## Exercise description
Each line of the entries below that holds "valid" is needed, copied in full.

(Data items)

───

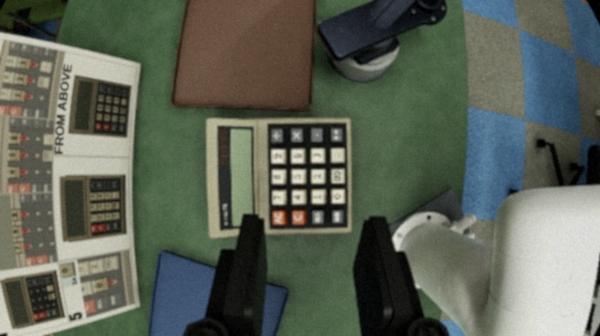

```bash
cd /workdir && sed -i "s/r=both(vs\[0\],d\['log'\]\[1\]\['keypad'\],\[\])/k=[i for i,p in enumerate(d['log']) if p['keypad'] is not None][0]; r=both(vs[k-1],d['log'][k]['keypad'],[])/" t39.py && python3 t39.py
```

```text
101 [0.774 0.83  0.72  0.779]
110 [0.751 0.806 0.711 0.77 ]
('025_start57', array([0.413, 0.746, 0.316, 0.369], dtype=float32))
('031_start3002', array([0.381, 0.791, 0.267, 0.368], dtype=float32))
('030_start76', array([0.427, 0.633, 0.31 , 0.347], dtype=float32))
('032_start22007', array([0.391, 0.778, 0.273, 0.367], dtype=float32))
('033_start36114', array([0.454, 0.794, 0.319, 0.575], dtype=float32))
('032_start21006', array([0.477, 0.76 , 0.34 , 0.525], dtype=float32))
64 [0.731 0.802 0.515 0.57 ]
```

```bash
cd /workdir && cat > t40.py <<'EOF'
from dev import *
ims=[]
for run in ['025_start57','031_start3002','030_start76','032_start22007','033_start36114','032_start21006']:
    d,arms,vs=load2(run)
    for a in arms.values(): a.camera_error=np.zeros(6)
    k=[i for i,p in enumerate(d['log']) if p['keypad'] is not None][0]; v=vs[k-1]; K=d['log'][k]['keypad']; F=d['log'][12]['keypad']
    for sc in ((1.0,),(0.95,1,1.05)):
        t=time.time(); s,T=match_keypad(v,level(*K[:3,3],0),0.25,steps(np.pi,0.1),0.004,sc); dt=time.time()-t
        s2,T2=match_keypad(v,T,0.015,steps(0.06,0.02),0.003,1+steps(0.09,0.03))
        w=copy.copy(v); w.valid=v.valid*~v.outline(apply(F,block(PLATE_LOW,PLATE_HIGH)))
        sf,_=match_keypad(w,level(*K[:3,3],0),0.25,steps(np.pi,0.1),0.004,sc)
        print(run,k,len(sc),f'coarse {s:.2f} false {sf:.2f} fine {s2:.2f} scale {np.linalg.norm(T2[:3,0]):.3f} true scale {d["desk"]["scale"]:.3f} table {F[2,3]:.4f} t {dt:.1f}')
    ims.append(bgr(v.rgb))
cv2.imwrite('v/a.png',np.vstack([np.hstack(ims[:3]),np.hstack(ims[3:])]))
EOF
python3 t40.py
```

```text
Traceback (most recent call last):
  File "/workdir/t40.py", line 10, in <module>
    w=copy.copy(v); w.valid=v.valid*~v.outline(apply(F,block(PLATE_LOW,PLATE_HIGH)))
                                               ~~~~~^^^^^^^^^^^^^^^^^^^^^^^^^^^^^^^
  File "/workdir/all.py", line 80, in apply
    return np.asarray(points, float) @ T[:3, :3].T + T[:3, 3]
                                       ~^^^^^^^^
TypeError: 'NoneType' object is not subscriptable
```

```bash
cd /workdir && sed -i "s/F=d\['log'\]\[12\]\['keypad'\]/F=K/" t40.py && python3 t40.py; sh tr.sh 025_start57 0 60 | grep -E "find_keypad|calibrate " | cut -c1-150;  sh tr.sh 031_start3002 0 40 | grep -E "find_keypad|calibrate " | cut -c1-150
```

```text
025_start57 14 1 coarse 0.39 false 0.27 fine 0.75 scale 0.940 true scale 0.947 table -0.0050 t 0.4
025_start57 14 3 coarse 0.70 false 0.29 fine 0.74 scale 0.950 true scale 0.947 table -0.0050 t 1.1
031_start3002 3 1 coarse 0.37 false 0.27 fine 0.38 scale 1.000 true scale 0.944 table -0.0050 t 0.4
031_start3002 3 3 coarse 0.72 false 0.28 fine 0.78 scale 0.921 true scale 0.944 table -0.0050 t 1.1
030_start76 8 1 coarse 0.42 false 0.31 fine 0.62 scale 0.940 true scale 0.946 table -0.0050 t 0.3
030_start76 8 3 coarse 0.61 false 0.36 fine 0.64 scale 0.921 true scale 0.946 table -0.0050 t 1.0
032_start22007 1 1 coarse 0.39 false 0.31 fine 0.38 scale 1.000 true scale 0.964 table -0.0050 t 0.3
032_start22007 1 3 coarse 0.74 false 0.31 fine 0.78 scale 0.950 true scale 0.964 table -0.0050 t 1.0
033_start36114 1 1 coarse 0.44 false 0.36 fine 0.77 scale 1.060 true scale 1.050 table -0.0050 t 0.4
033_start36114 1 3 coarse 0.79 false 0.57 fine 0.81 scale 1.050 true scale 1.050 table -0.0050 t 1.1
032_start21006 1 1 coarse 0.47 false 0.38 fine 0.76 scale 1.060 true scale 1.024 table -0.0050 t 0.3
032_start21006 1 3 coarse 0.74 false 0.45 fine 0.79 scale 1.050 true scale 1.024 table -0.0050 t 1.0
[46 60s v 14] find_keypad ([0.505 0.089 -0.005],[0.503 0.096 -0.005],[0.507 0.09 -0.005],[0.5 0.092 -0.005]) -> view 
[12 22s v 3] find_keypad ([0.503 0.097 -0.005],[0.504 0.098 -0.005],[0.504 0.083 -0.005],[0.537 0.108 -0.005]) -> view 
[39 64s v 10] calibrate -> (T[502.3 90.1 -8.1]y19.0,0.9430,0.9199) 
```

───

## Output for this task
        w=copy.copy(v); w.valid=v.valid*~v.outline(apply(F,block(PLATE_LOW,PLATE_HIGH)))
    w=copy.copy(v); w.valid=v.valid*~v.outline(apply(F,block(PLATE_LOW,PLATE_HIGH)))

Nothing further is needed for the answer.